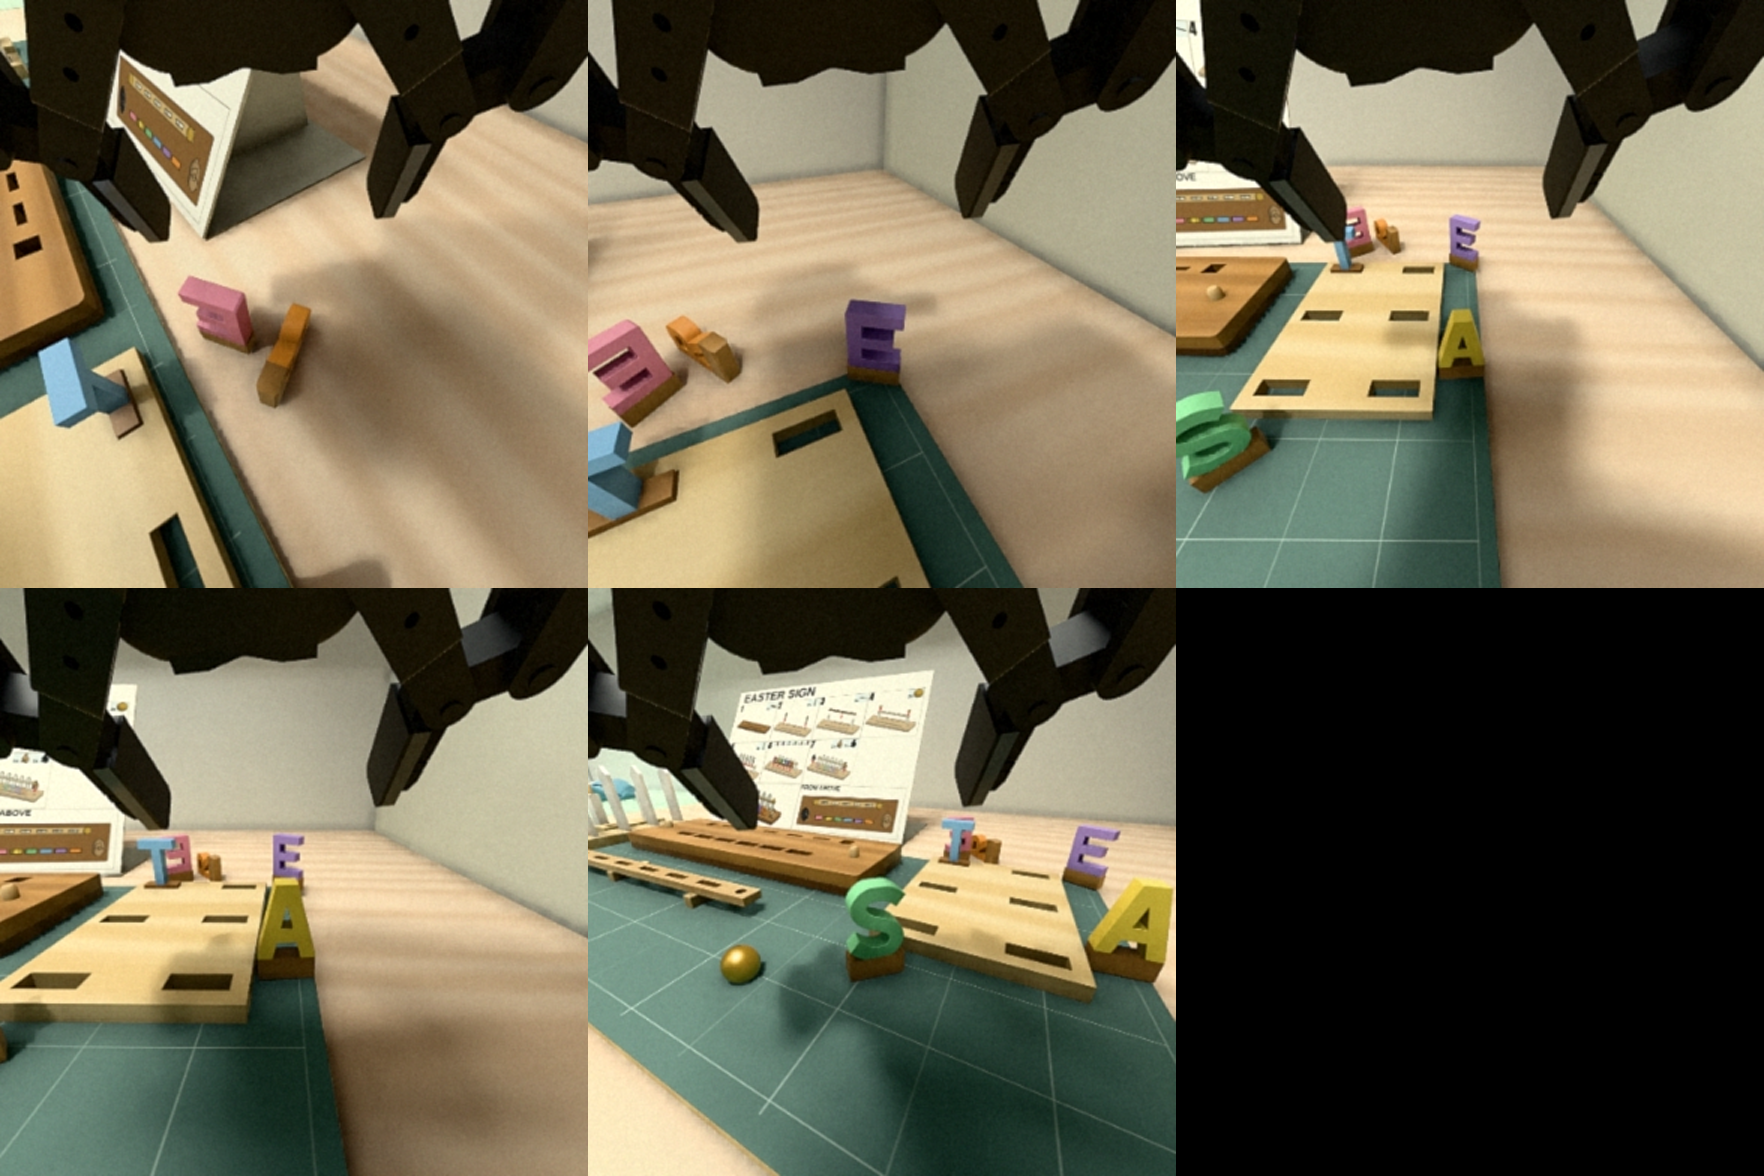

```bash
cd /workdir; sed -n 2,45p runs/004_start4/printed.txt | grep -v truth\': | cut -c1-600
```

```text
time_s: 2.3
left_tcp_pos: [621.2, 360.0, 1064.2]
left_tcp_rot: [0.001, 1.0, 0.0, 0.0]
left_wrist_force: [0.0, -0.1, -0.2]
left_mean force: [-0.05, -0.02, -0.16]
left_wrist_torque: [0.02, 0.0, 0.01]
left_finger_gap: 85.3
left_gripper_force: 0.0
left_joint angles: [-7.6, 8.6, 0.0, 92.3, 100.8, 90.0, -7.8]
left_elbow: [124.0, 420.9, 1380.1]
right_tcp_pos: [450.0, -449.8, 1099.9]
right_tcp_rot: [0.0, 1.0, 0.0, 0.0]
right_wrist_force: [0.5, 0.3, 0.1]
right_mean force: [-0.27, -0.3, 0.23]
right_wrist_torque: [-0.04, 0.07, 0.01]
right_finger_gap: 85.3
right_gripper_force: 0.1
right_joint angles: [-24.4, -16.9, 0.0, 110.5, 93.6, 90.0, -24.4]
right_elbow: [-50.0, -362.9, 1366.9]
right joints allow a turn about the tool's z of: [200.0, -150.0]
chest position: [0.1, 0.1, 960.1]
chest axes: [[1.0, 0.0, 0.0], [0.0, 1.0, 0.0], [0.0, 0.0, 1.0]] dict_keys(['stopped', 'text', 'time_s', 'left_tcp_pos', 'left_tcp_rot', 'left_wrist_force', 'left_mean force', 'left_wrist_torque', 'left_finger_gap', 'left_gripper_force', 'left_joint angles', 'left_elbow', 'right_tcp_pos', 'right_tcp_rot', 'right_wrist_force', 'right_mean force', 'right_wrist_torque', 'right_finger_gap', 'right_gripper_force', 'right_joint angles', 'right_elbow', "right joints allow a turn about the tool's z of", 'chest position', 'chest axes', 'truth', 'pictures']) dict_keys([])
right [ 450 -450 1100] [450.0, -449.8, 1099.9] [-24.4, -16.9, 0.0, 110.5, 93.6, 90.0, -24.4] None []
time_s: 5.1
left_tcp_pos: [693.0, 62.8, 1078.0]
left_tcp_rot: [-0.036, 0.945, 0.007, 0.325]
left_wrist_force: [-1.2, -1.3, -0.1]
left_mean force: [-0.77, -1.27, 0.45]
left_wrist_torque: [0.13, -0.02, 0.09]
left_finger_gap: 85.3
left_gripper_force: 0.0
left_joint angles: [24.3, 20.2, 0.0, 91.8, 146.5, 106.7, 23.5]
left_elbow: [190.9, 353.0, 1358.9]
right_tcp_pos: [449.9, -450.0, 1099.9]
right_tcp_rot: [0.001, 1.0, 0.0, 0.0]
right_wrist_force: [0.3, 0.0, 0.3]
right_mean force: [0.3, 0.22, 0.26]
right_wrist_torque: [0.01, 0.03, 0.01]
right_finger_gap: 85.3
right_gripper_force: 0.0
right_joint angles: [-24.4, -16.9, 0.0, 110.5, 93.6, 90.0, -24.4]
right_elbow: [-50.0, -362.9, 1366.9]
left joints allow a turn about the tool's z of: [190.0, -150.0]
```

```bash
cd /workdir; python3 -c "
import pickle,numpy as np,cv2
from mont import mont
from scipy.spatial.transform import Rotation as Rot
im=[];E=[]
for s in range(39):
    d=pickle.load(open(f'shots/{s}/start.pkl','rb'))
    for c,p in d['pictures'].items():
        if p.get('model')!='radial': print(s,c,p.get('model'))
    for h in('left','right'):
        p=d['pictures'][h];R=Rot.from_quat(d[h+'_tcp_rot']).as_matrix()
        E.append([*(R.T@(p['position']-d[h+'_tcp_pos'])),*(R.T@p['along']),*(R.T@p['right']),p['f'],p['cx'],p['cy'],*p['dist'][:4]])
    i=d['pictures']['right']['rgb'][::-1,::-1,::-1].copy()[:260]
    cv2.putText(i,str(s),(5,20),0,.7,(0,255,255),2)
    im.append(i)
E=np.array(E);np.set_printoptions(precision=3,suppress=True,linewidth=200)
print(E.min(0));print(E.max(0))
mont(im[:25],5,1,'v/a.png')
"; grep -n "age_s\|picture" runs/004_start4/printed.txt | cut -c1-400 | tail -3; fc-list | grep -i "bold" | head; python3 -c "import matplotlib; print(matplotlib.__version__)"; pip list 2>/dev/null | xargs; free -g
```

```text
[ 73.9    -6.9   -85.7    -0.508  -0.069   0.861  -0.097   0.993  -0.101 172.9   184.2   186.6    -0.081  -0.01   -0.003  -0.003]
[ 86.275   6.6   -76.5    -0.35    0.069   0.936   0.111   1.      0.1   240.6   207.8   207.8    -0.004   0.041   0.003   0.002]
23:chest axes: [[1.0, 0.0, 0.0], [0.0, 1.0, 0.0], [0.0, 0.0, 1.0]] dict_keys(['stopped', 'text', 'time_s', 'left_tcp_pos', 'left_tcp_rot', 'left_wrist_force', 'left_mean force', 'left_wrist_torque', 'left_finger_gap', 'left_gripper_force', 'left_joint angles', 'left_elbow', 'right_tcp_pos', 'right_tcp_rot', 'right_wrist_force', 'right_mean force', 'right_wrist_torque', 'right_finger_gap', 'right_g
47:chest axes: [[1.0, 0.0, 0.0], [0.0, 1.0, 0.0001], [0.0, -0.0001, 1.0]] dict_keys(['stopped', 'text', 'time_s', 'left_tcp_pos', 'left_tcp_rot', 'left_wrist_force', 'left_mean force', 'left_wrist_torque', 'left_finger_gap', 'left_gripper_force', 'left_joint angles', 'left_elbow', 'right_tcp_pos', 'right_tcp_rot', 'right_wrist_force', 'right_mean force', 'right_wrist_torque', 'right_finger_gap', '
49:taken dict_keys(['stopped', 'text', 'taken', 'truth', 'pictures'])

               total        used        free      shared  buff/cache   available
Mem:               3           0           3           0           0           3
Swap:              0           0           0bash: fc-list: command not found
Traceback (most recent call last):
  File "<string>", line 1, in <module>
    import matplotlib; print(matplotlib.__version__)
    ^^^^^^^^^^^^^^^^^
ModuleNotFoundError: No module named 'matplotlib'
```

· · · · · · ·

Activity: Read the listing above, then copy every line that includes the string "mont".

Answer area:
from mont import mont
mont(im[:25],5,1,'v/a.png')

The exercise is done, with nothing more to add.